Antarctic ice-core data today provide a continuous record on temperature and atmospheric composition that goes back for some 800,000 years. The data track the last few glacial periods and their abrupt endings, with rapid transitions into mild interglacials. But in some of the ice-cores, temperature rises first and is followed, a few hundred years later, by rising carbon dioxide (CO2) levels.

Certain purveyors of climate-myths seized on this observation, claiming it to be “proof” that carbon dioxide doesn't cause climate change. Wrong, wrong, wrong. But how? The answer lies in a beer-can.

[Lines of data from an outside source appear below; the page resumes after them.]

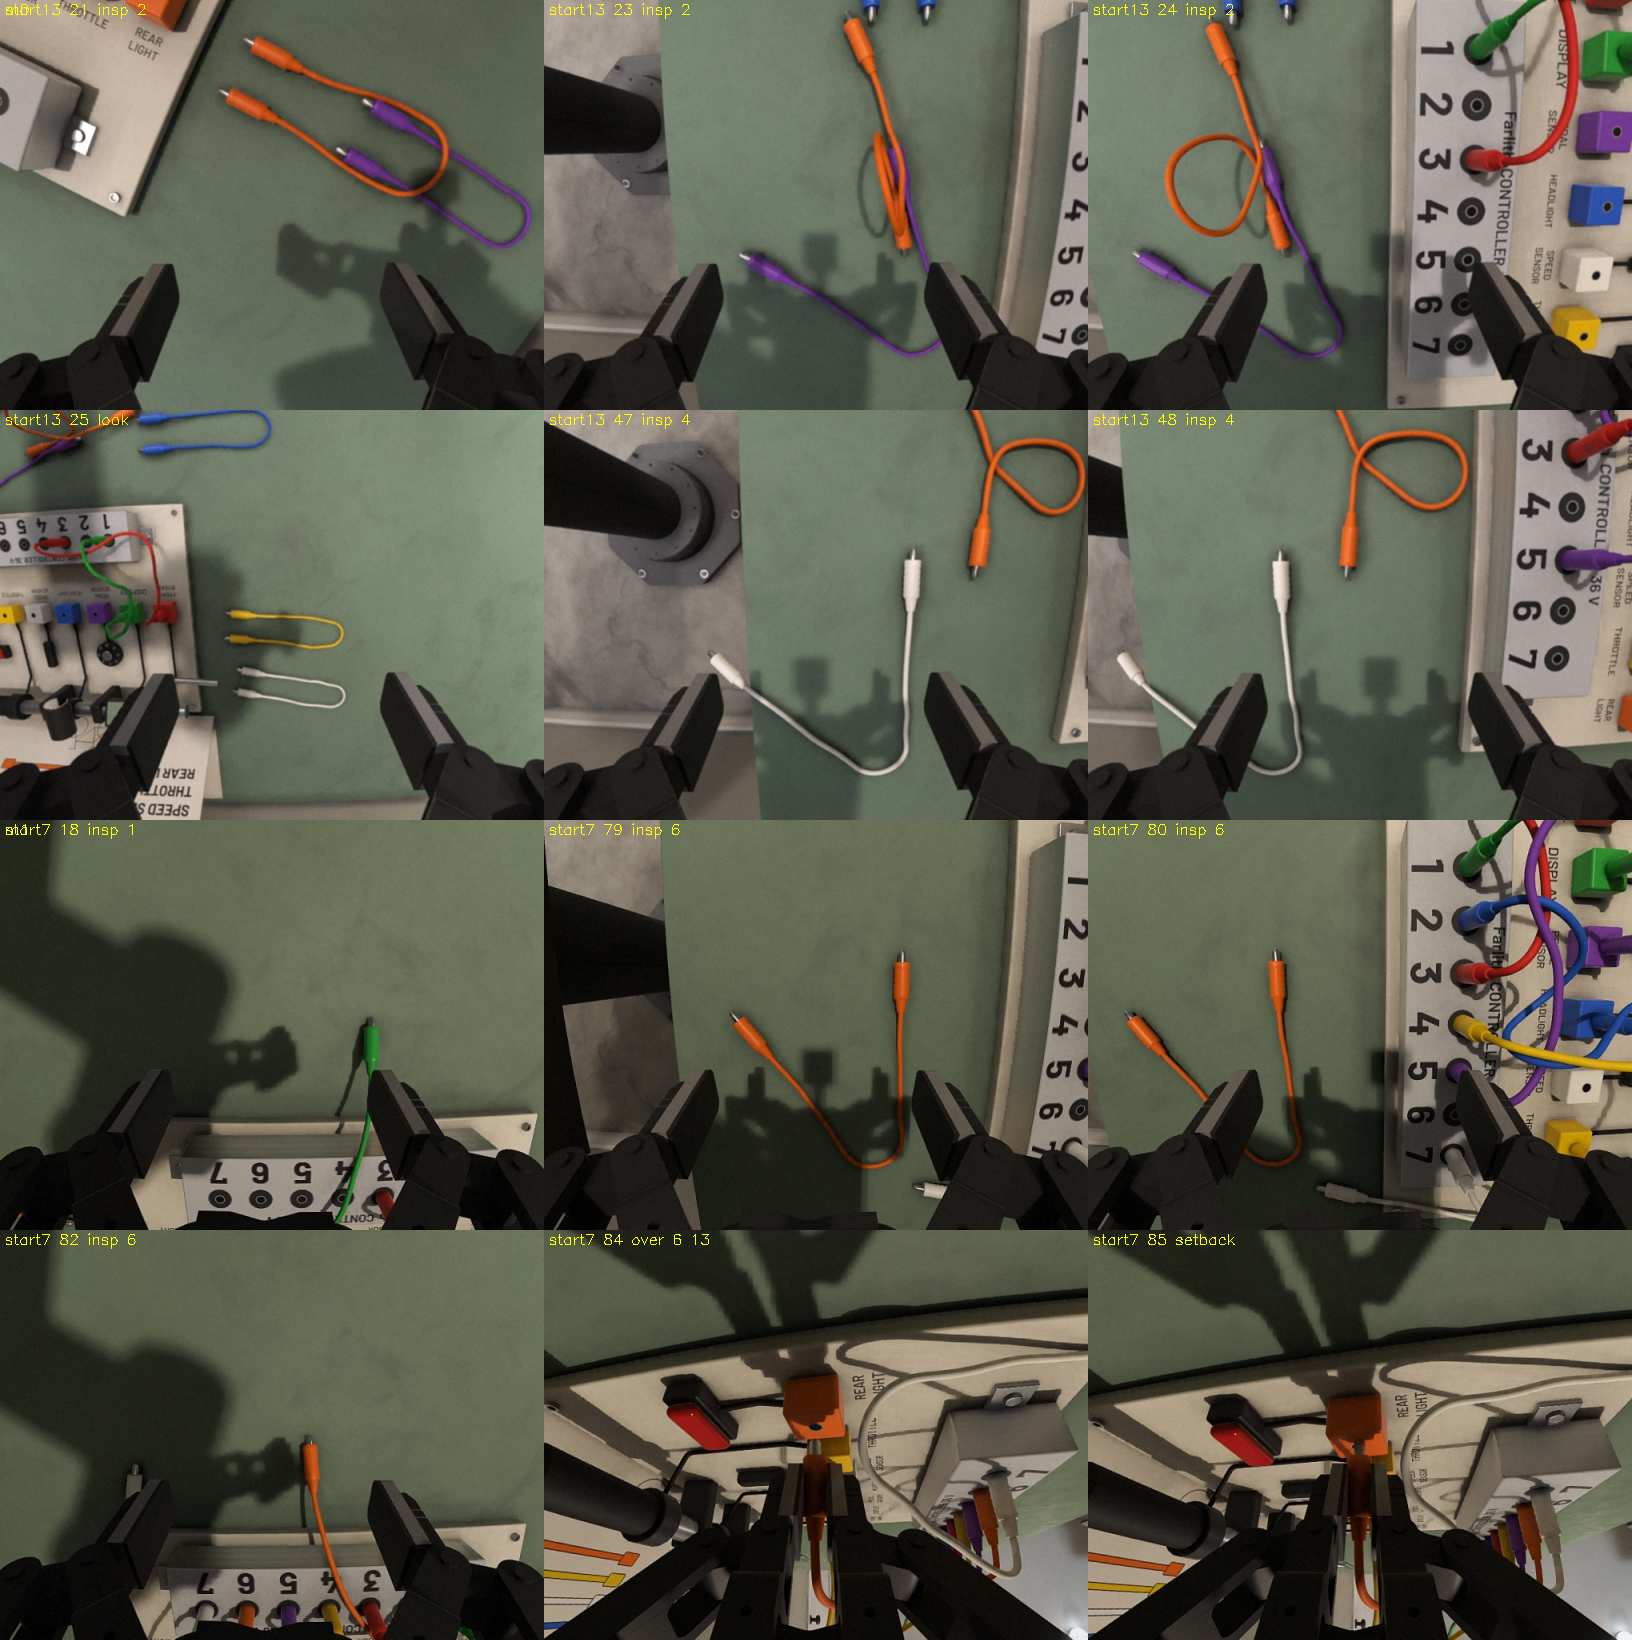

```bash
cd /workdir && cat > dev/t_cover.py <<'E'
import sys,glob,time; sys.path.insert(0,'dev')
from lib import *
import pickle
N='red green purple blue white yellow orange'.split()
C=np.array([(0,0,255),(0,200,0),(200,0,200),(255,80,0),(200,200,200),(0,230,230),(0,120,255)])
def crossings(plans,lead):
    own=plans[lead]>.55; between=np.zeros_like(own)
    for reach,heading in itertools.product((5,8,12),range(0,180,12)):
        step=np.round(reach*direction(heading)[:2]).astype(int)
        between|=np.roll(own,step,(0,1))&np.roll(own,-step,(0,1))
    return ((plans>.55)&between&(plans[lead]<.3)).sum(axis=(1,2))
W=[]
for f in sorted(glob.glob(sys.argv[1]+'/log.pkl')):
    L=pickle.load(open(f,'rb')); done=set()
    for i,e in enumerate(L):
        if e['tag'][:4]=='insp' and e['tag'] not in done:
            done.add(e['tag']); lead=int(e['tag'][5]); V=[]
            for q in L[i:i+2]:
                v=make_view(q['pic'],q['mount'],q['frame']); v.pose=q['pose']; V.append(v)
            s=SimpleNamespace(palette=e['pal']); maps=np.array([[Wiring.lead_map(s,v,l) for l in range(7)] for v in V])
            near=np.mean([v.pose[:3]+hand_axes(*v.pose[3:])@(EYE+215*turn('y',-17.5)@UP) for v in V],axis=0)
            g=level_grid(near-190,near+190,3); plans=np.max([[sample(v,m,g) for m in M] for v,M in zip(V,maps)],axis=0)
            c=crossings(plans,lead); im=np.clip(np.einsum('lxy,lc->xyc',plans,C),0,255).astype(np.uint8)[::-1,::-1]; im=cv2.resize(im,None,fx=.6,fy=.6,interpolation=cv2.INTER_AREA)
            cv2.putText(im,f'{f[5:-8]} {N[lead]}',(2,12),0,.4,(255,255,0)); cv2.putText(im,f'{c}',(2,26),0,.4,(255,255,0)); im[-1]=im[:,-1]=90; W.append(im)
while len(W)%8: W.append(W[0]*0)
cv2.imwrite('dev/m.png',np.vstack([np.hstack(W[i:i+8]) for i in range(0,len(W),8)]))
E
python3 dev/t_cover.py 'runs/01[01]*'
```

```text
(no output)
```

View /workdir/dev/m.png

In fact, you can do this one yourself. You need two cans of any fizzy beer. On a nice summer's day, take one out of the fridge and place it outside in direct sunshine for a few hours. Leave the other where it is. Then open the two at the same time. The warm one will froth like mad, half-emptying the can and making a mess. What is left in the can will be horrible and flat. Conversely, the one straight from the fridge will just give a “pfft” noise and will be pleasant to drink, being cool and fizzy.

What's that got to do with this myth? Well, you have just demonstrated an important point about the solubility of CO2 in water. CO2 gives fizzy drinks their fizz and it is far more soluble in colder water. As the water warms, it cannot hold onto as much CO2 and it starts to degas. Hence that flat lager.

Exactly the same principle applies to the oceans. When global warming is initiated, both land and the oceans start to warm up. On land, permafrost starts to thaw out, over vast areas. Carbon dioxide (and methane) are released, having been trapped in that permafrost deep-freeze for thousands of years. At sea, that “warm beer effect” kicks in. Thanks to both processes, atmospheric CO2 levels rise in earnest, amplifying and maintaining the warmth. That rise in CO2 thereby caused more of the gas to be released, warming things up yet more in a vicious cycle, known as a positive feedback. Other feedbacks kick in too: for example as the ice-sheets shrink, their ability to reflect Solar energy back out to space likewise decreases, so that heat is instead absorbed by Earth’s surface.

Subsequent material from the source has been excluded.